Department of Plant Pathology and Crop Physiology, Louisiana Agricultural Experiment Station, Louisiana State University Agricultural Center, Baton Rouge 70803
University of Arkansas, Cooperative Extension Service, P.O. Box 357, Lonoke 72086
Calhoun Research Station, Louisiana Agricultural Experiment Station, Louisiana State University Agricultural Center, Calhoun 71225
Blackberry (Rubus sp.) cane samples (cultivar Navaho) showing disease symptoms were collected from a commercial grower in Texarkana, AR, and sent for diagnosis to the plant disease clinic in Lonoke in June, 1997. Cane symptoms consisted of stem cracking, tissue discoloration beneath the bark, and the presence of an orange, velvetlike growth that was identified as sporangiophores and sporangia of the parasitic green alga Cephaleuros virescens Kunze. Zoospores were released when sporangia were placed in water drops. The alga was isolated from infected canes on potato dextrose agar, but pathogenicity tests were not attempted because pathogenicity has never been demonstrated successfully, nor have zoospores been produced in culture. C. virescens also was found infecting cultivated blackberry at the Louisiana Calhoun Research Station, where it occurred more commonly on thornless than on thorned type cultivars. This parasitic alga occurs commonly along the U.S. Gulf Coast and has been recorded on 287 plant species and cultivars, including 80 that are subject to stem infections (1,2).

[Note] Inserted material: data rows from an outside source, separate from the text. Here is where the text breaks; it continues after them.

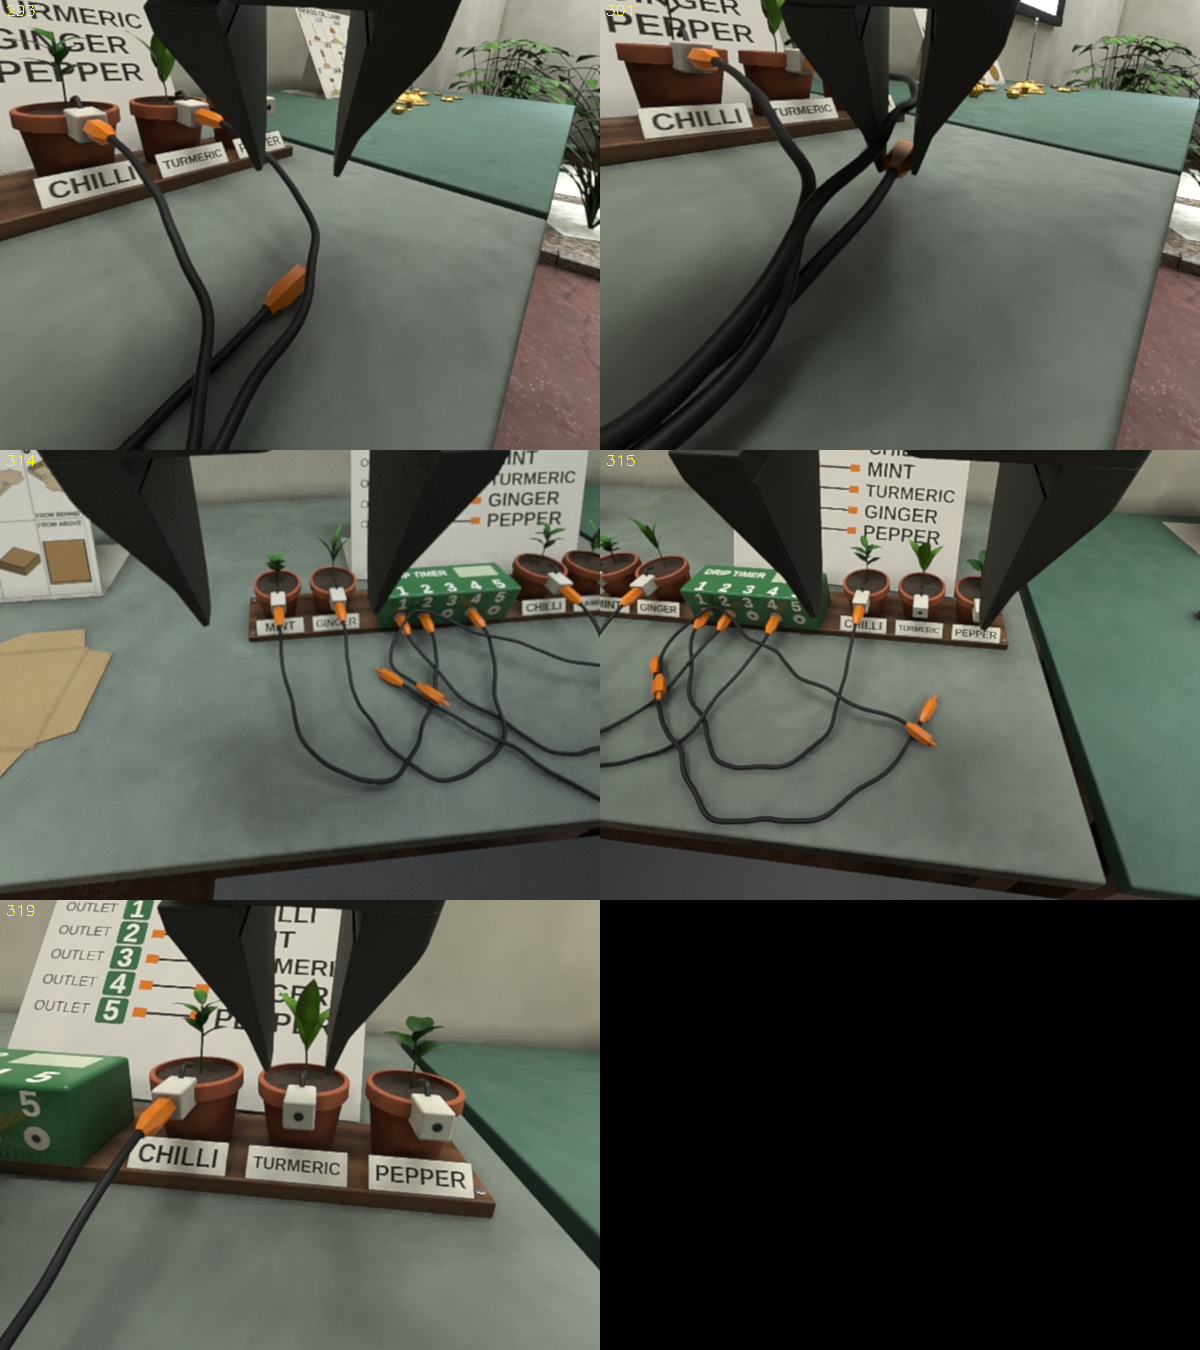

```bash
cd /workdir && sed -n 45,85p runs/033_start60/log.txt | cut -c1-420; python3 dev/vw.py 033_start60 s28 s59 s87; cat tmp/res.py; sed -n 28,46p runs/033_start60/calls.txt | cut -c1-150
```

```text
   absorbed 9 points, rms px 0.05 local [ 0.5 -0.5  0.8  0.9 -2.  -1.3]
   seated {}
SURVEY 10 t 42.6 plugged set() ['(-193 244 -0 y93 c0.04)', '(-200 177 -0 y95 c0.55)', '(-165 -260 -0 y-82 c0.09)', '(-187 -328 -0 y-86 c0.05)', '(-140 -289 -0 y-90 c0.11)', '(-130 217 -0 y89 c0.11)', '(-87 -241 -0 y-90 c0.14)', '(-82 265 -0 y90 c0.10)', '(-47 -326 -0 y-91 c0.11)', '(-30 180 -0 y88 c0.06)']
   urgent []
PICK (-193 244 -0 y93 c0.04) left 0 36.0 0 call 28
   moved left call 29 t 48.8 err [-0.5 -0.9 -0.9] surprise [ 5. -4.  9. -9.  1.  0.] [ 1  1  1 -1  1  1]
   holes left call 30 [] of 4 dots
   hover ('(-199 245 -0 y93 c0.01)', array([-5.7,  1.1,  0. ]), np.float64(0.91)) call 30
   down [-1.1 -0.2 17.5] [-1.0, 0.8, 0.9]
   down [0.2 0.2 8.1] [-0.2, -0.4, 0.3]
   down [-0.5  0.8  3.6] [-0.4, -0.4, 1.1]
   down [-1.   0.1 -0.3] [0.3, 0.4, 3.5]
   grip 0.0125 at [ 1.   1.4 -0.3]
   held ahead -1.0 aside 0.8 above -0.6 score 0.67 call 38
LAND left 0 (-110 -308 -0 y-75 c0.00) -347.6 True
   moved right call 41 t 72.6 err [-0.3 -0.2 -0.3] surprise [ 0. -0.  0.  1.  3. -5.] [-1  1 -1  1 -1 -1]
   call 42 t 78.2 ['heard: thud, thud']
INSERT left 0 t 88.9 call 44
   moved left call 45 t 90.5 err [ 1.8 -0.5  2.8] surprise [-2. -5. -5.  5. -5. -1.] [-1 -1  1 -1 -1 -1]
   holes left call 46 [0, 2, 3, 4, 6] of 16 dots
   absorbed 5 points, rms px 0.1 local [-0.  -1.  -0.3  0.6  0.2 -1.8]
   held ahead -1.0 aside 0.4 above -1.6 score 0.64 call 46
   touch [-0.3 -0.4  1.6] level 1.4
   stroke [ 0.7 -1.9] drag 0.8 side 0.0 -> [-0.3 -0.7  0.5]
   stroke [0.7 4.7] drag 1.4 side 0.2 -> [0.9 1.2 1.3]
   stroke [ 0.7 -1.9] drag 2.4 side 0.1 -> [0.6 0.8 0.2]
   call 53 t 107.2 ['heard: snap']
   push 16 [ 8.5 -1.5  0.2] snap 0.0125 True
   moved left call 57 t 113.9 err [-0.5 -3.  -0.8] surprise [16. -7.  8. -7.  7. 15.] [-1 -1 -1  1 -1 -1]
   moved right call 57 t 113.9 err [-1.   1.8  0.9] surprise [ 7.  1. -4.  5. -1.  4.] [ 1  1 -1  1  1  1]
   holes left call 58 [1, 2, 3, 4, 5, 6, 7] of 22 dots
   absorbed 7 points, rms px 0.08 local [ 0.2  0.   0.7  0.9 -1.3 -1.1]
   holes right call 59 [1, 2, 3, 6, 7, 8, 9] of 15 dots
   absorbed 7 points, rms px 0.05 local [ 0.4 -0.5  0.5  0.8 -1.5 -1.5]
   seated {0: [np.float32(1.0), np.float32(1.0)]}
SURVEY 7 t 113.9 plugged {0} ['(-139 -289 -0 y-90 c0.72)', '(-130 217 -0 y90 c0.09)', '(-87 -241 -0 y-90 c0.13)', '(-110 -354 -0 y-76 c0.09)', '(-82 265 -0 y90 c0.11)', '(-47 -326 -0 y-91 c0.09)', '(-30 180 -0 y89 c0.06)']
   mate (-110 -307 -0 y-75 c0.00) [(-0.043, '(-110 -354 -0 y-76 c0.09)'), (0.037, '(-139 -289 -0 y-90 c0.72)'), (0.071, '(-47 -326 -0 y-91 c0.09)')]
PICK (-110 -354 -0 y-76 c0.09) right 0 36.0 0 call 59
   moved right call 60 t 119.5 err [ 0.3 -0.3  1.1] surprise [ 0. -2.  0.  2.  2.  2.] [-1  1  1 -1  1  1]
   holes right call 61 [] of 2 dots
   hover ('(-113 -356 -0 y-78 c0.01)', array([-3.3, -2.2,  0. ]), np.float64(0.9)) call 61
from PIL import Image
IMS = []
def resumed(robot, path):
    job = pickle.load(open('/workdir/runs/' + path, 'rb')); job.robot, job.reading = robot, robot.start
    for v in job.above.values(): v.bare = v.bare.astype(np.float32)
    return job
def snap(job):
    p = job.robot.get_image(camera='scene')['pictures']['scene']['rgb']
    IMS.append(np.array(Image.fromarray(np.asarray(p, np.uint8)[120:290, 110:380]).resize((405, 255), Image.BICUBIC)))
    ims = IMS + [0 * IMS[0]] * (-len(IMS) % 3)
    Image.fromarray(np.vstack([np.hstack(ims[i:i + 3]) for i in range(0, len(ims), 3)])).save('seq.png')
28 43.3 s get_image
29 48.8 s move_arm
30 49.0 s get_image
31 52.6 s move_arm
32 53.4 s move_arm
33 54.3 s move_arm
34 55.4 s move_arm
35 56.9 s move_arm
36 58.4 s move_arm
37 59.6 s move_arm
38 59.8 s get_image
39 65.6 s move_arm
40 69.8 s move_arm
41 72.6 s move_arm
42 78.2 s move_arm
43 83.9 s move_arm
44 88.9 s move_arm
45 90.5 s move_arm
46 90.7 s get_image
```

The occurrence of C. virescens in Arkansas extends its known northernmost range from 32.5°N to 33.5°N in the U.S. This is the first report on the occurrence of C. virescens in Arkansas and the first report of its occurrence on cultivated, commercially grown blackberry.
References: (1) G. E. Holcomb. Plant Dis. 70:1080, 1986. (2) R. B. Marlatt and S. A. Alfieri, Jr. Plant Dis. 65:520, 1981.